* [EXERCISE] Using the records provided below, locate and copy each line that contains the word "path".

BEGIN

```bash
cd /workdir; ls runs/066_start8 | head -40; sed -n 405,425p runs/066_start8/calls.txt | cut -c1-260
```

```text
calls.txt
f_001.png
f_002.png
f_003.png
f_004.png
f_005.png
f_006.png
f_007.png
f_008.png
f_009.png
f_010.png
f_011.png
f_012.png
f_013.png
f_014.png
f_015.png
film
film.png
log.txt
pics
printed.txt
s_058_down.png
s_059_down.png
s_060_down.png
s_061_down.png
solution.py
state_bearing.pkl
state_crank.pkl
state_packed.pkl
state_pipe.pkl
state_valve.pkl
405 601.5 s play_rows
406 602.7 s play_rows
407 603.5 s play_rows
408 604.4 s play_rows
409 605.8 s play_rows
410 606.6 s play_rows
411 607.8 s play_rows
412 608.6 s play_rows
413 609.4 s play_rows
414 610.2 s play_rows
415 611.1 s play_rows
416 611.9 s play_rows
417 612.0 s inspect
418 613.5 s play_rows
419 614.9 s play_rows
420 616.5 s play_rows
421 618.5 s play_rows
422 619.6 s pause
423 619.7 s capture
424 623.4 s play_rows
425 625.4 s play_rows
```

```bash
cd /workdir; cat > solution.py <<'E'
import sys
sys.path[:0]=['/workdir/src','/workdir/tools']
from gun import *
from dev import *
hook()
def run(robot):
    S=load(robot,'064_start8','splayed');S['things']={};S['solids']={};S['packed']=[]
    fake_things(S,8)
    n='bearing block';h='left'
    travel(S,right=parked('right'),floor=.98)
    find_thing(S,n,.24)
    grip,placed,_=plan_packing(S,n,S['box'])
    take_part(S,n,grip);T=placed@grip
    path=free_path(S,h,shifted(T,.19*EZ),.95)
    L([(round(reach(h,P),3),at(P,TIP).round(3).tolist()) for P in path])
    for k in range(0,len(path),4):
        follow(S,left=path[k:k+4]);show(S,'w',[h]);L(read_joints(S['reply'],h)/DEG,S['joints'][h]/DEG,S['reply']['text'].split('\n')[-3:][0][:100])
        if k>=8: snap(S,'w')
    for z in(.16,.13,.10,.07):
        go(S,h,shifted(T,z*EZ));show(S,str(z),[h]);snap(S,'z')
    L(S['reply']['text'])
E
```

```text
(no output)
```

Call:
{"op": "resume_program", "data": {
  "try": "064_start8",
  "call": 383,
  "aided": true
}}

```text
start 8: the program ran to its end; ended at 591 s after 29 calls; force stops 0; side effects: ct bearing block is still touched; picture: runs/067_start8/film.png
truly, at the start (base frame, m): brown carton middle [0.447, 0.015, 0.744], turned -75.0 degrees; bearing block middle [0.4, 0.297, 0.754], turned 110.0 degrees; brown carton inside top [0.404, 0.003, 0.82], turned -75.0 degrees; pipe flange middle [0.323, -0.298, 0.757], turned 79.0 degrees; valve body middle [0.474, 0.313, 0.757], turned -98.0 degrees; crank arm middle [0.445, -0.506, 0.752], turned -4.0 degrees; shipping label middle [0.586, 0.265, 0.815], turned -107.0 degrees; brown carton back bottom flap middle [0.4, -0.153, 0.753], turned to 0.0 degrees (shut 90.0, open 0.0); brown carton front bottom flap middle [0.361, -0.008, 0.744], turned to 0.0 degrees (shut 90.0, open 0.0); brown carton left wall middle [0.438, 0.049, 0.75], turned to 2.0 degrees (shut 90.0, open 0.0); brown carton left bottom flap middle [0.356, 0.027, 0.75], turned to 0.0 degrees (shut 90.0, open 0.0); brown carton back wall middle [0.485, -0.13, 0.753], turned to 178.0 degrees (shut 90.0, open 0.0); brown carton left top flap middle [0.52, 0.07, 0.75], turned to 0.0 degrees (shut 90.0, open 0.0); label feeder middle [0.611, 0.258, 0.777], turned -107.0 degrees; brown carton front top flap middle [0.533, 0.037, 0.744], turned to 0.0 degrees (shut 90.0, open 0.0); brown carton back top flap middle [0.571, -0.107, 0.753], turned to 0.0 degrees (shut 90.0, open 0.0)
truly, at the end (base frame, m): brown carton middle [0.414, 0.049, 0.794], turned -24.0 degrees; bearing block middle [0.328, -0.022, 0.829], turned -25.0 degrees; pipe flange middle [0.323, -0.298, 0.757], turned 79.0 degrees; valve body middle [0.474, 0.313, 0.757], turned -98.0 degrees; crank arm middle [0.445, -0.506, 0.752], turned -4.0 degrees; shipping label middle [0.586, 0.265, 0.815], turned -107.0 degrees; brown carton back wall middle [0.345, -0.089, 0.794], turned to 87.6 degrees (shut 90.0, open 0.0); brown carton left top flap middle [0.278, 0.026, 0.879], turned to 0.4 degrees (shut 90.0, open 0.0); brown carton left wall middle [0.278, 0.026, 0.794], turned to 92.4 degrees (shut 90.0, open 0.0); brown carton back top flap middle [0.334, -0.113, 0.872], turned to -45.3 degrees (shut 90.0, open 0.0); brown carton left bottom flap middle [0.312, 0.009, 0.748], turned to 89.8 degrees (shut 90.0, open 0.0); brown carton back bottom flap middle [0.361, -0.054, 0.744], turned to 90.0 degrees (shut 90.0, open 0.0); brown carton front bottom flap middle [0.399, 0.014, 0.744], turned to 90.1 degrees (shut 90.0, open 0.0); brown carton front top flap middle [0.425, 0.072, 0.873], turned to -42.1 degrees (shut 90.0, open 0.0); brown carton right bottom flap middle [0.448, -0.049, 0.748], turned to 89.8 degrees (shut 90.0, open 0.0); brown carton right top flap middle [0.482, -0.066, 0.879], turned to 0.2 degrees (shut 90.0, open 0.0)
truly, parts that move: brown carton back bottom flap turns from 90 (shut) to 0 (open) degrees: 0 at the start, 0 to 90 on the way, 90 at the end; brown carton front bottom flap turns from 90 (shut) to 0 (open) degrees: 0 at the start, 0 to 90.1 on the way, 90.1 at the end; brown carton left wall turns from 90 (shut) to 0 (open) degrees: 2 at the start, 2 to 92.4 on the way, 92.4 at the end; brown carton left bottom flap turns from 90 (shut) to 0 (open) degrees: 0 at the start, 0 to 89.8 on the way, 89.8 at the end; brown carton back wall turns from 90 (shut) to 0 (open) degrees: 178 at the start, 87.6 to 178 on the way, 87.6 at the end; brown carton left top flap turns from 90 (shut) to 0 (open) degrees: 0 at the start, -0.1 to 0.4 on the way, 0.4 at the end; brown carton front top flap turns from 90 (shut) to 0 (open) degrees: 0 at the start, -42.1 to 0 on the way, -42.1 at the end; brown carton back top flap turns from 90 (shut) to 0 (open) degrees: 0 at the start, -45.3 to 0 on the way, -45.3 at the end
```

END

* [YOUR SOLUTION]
sys.path[:0]=['/workdir/src','/workdir/tools']
    path=free_path(S,h,shifted(T,.19*EZ),.95)
    L([(round(reach(h,P),3),at(P,TIP).round(3).tolist()) for P in path])
    for k in range(0,len(path),4):
        follow(S,left=path[k:k+4]);show(S,'w',[h]);L(read_joints(S['reply'],h)/DEG,S['joints'][h]/DEG,S['reply']['text'].split('\n')[-3:][0][:100])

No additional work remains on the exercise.